Portuguesa Delox levanta 1,6 milhões de euros para crescer na Europa e EUA
por Gabriel Lagoa | 12 de Fevereiro, 2026
Tecnologia portuguesa de bio-descontaminação, que “elimina 99,9999% de microrganismos em ambientes críticos”, reforça transferência de conhecimento científico para o mercado.
A Delox, uma spin-off da Faculdade de Ciências da Universidade de Lisboa, fechou uma ronda série A de 1,6 milhões de euros para reforçar o desenvolvimento tecnológico e avançar para novos mercados internacionais. O investimento foi liderado pela Beta Capital, com participação do Banco Europeu de Investimento e da Caixa Capital.
Segundo a empresa, o financiamento será usado sobretudo para processos de certificação junto de entidades reguladoras na Europa e nos Estados Unidos, como a Agência Europeia dos Produtos Químicos e a Agência de Proteção Ambiental dos Estados Unidos. Parte do montante será ainda direcionada para aumentar a capacidade de produção do DeloxHP, tecnologia base que sustenta os equipamentos da empresa.
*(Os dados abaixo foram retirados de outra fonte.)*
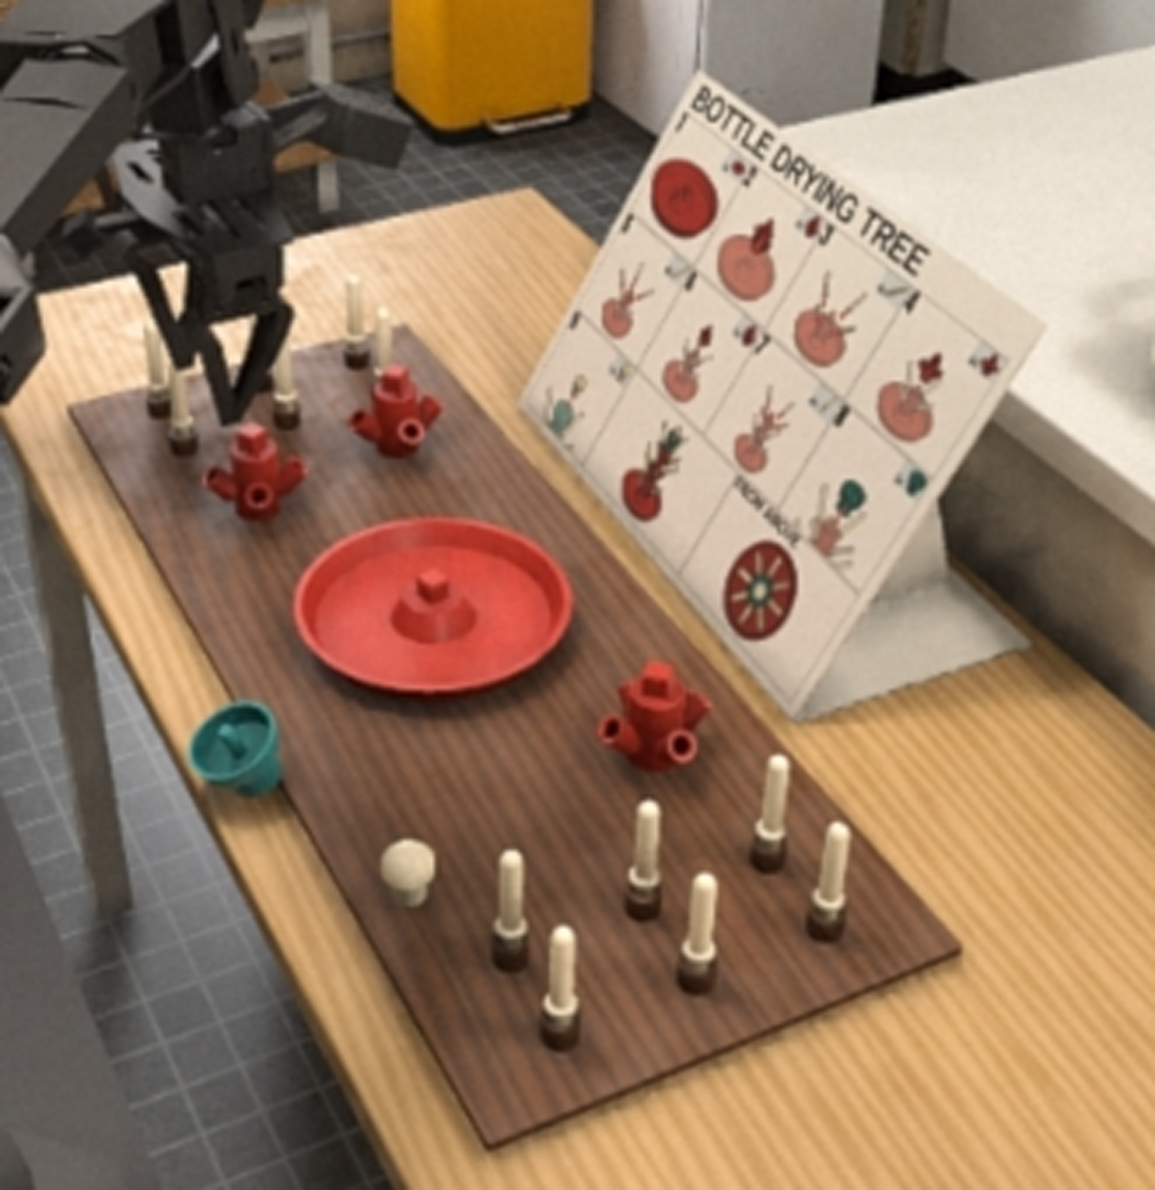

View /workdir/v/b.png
Fundada em 2018, a Delox desenvolve soluções de bio-descontaminação para ambientes considerados críticos, como hospitais, indústria farmacêutica e laboratórios científicos. O principal produto, a Delox Box, é um equipamento pensado para descontaminar instrumentos laboratoriais através de uma formulação sólida de peróxido de hidrogénio, permitindo eliminar bactérias, vírus e fungos.
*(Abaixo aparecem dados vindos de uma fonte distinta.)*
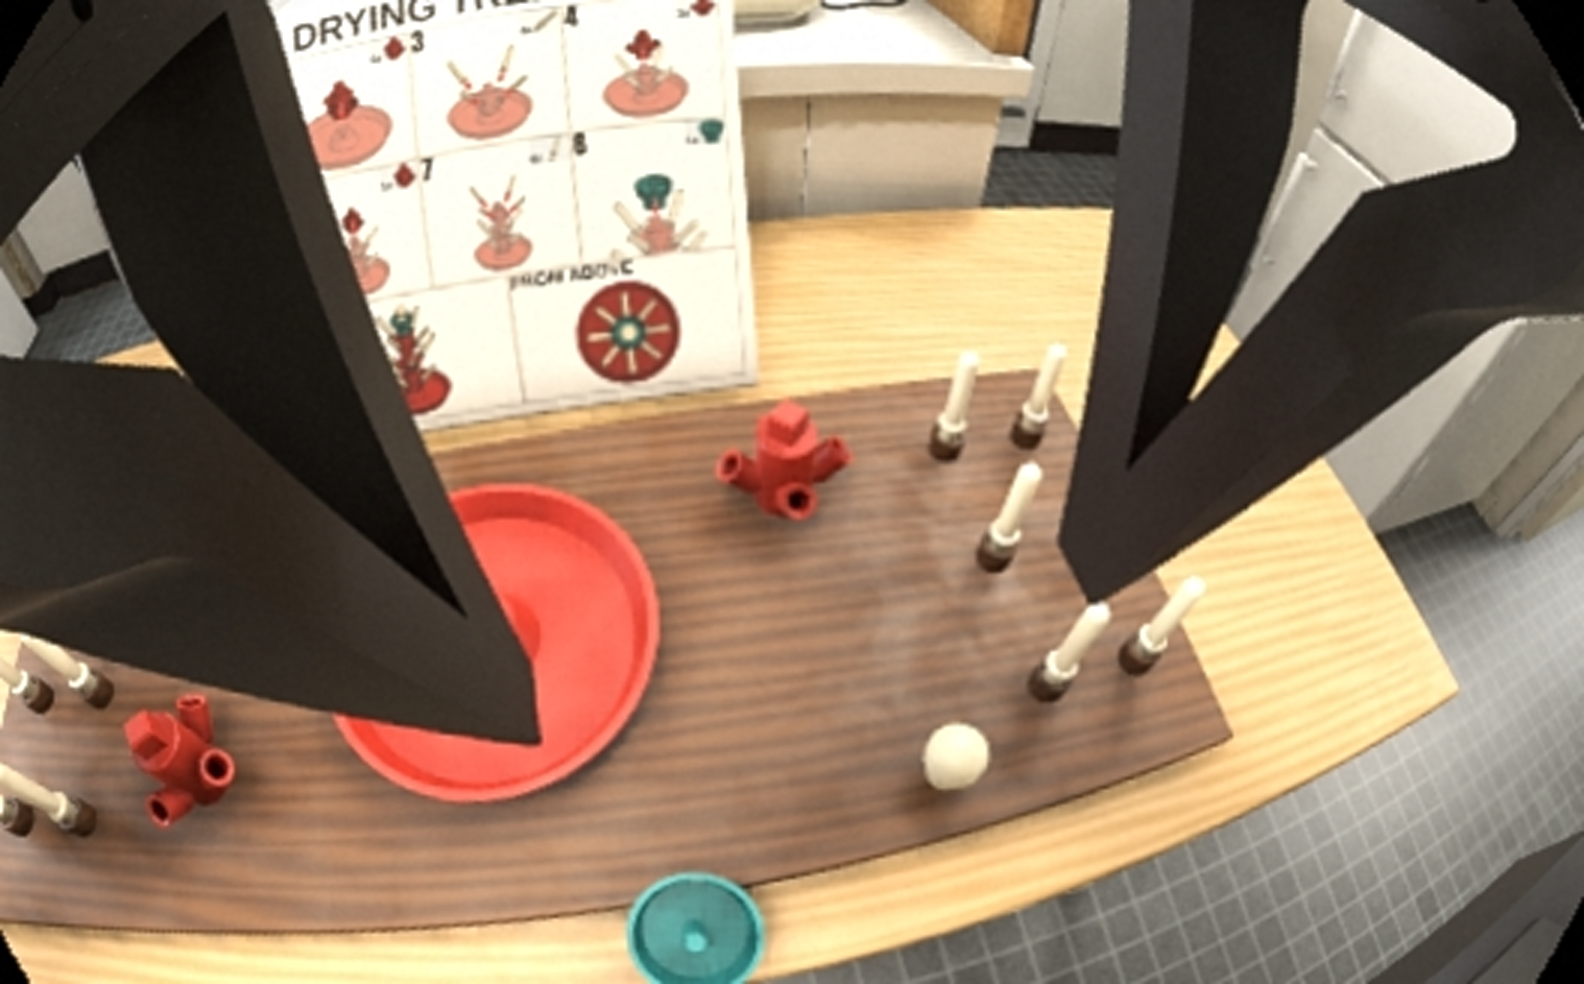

Além da expansão internacional, a empresa prevê continuar a investir em investigação e desenvolvimento. Entre os projetos em curso está o Delox Air, uma solução focada na descontaminação do ar que poderá funcionar em espaços ocupados por pessoas, iniciativa apoiada pelo Conselho Europeu de Inovação.
Para os investidores, a decisão de liderar a ronda está ligada à possibilidade de aplicar a tecnologia em setores onde a descontaminação é essencial. Em comunicado, a Beta Capital refere que a proposta da empresa procura reduzir o uso de agentes químicos nocivos e tornar os processos mais eficientes em termos de tempo e recursos.
A estrutura da Delox mantém uma dimensão reduzida. A equipa conta atualmente com oito colaboradores a tempo inteiro a trabalhar nos laboratórios do Tec Labs, centro de inovação da Faculdade de Ciências. A organização inclui ainda os dois fundadores e um non executive chairman sediado nos Estados Unidos.
De acordo com o CEO, Fadhil Musa, o objetivo passa por acelerar a entrada em mercados mais regulados e ampliar a presença em áreas ligadas à saúde e à investigação científica. Já João Pires da Silva, também cofundador e professor catedrático na Faculdade de Ciências, enquadra a operação como um exemplo de transferência de conhecimento académico para aplicações comerciais.
Com esta ronda, a Delox junta-se a um conjunto crescente de spin-offs universitárias portuguesas que procuram validar tecnologia científica fora do laboratório e ganhar escala internacional. A empresa indica ainda que poderá reforçar a equipa à medida que o plano de crescimento avance, sobretudo nas áreas comerciais e de desenvolvimento tecnológico.